Cage, whose transcendental experiences with nature often occurred when going off into the forests of New York with a wicker basket, collecting boletes and morels, apparently could not conceive of the scale of the wilderness around Emma and “got lost in the muskeg,” as Godwin put it, after he went out alone on just such a mushroom forage. “Yelling, startled moose,” Cage wrote of the experience. “8:00 darkness, soaked sneakers; settled for the night on squirrels’ midden. . . . Rationed cigarettes (one every three hours: they’d last ’till noon) Thought about direction (no stars).” He wandered until a search party found him the next day.

The disasters kept piling up. There was a forest fire nearby. McKay fell ill and had to hand over administration to another artist. Knowles got sick and left after a few days. And the cook was terrible and “up-tight.” Sculptor participant Ricardo Gómez described to King how “the atmosphere was tremendously electric. In a way, it was beautiful that it sort of culminated in that fantastic mind-snapping event where everything—it was just fantastic. Every conceivable thing that could possibly go haywire with anything, did.” Ironically, many who participated seemed to think the two weeks with Cage were inspiring, even if they appeared to have no immediate impact on the local psyche.

Chance, randomness, and uncertainty were all essential to Cage’s process. They also define the history and future of Emma Lake.

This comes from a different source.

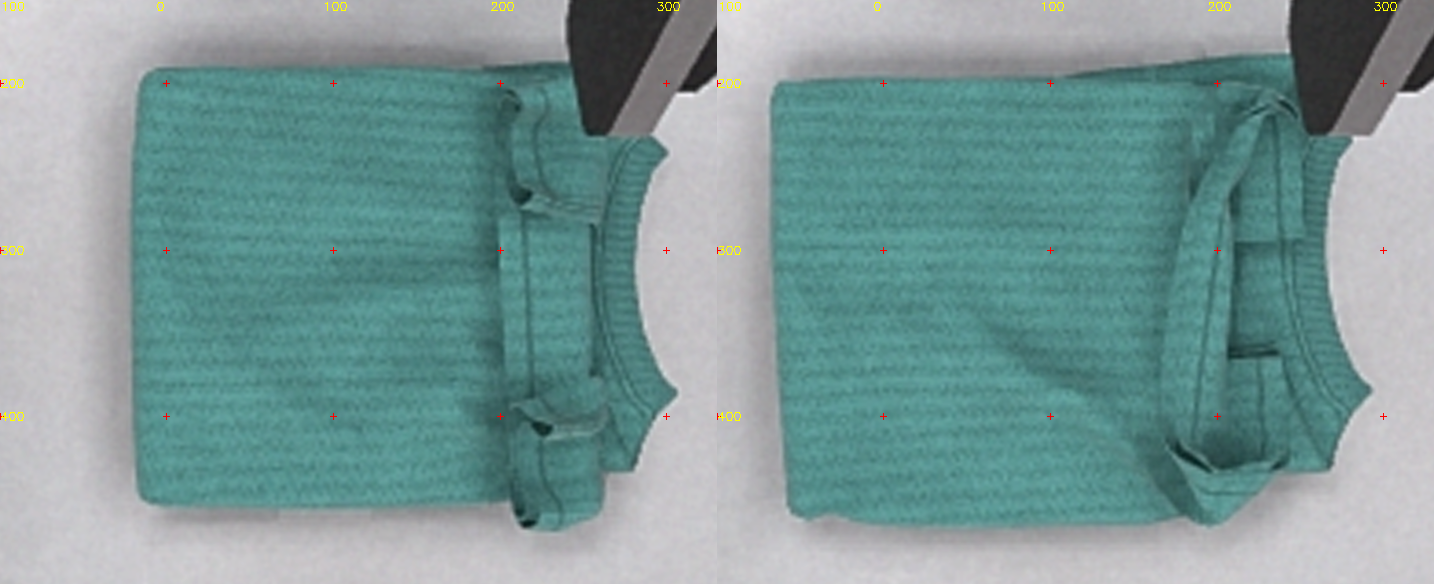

After a few decades of sporadic programming, the Emma Lake Artists’ Workshops have been indefinitely closed since 2012, suffering from a lack of funding. There have been efforts to revive the program, though no resurrection has yet occurred.

According to Abstract Painting in Canada, Greenberg once said to Godwin: “The history of Canada is written in the landscape.” Greenberg was not wrong. But the history of the land is on another scale entirely and far more enduring than the history of a nation-state. And an artist is only ever beholden to the long history of the universe.

The only mandate Emma Lake ever required of its participants was time alone together in the sanctuary of this awe-inspiring landscape. They just needed to bring themselves fully. Six decades of the Emma Lake Artists’ Workshops granted Saskatchewan a dynamic, unpredictable relationship to contemporary art, and we are all worse off for their absence.

Lee Henderson
Lee Henderson was born in Saskatoon and is the award-winning author of four books, the most recent of which was a novella in the collaborative book Disintegration in Four Parts. He teaches creative writing at the University of Victoria.